Improvements in immune/melanocyte biomarkers with JAK3/TEC family kinase inhibitor ritlecitinib in vitiligo

Background Vitiligo is an autoimmune depigmenting disorder with no effective and safe treatments. Its pathogenesis is not fully elucidated. Objective This substudy of a randomized, double-blind, placebo-controlled phase 2b trial (NCT03715829) evaluated effects of ritlecitinib, an oral JAK3/TEC family kinase inhibitor, on skin and blood biomarkers in participants with non-segmental vitiligo (NSV). Methods 65 adults with NSV participated in the substudy and received daily treatment for 24 weeks with placebo (n=14) or ritlecitinib with or without a 4-week loading dose: 200 (loading dose)/50 mg (n=13), 100/50 mg (n=12), 50 mg (n=11), 30 mg (n=8), or 10 mg (n=6). Skin (lesional and nonlesional) biopsies were taken at baseline, 4, and 24 weeks.

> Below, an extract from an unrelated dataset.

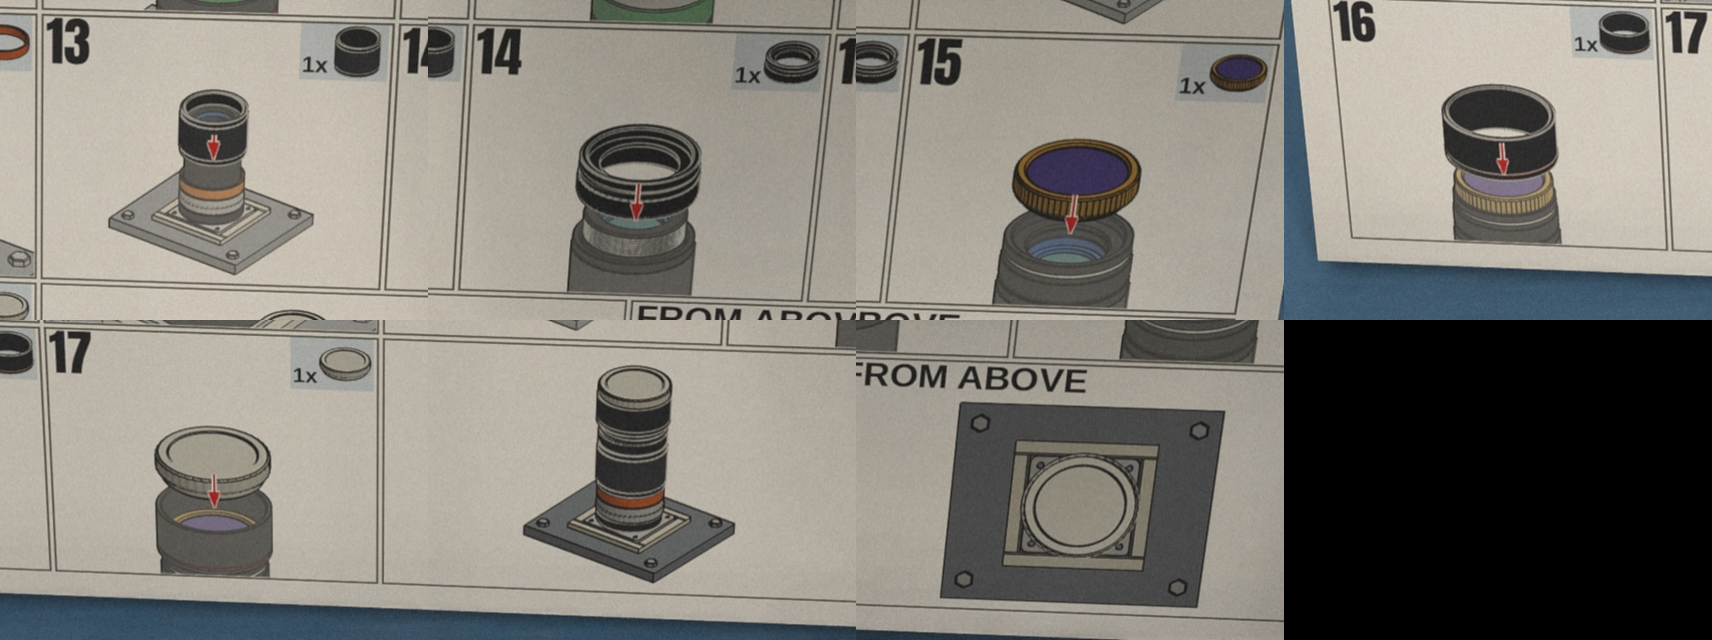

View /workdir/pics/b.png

Changes from baseline to weeks 4 and 24 in skin and blood molecular/cellular biomarkers were evaluated by RNA-seq/RT-qPCR/proteomics/flow cytometry. Results Ritlecitinib-treated groups showed downregulation of immune biomarkers and upregulation of melanocyte-related markers at weeks 4 and 24 compared with baseline and/or placebo. Significant reductions were seen in CD3+/CD8+ T-cell infiltrates, with significant increases in melanocyte markers (tyrosinase; Melan-A) in NSV lesions in the 50-mg ritlecitinib groups (both P<0.05). There was significant, dose-dependent downregulation in T-cell activation/NK/cytotoxic/regulatory markers in lesional skin (IL-2/IL2-RA/IL-15/CCR7/CD5/ CRTAM/NCR1/XCL1/KIR3DL1/FASLG/KLRD; P<0.05). Th1 and Th2 markers were also downregulated in lesional skin and blood in a dose-dependent manner (P<0.05). Changes in immune biomarkers correlated with clinical response. Conclusion Ritlecitinib significantly downregulated pro-inflammatory biomarkers and increased melanocyte products in skin and blood of participants with NSV, suggesting its potential in treatment. Ritlecitinib-mediated changes positively correlated with clinical response.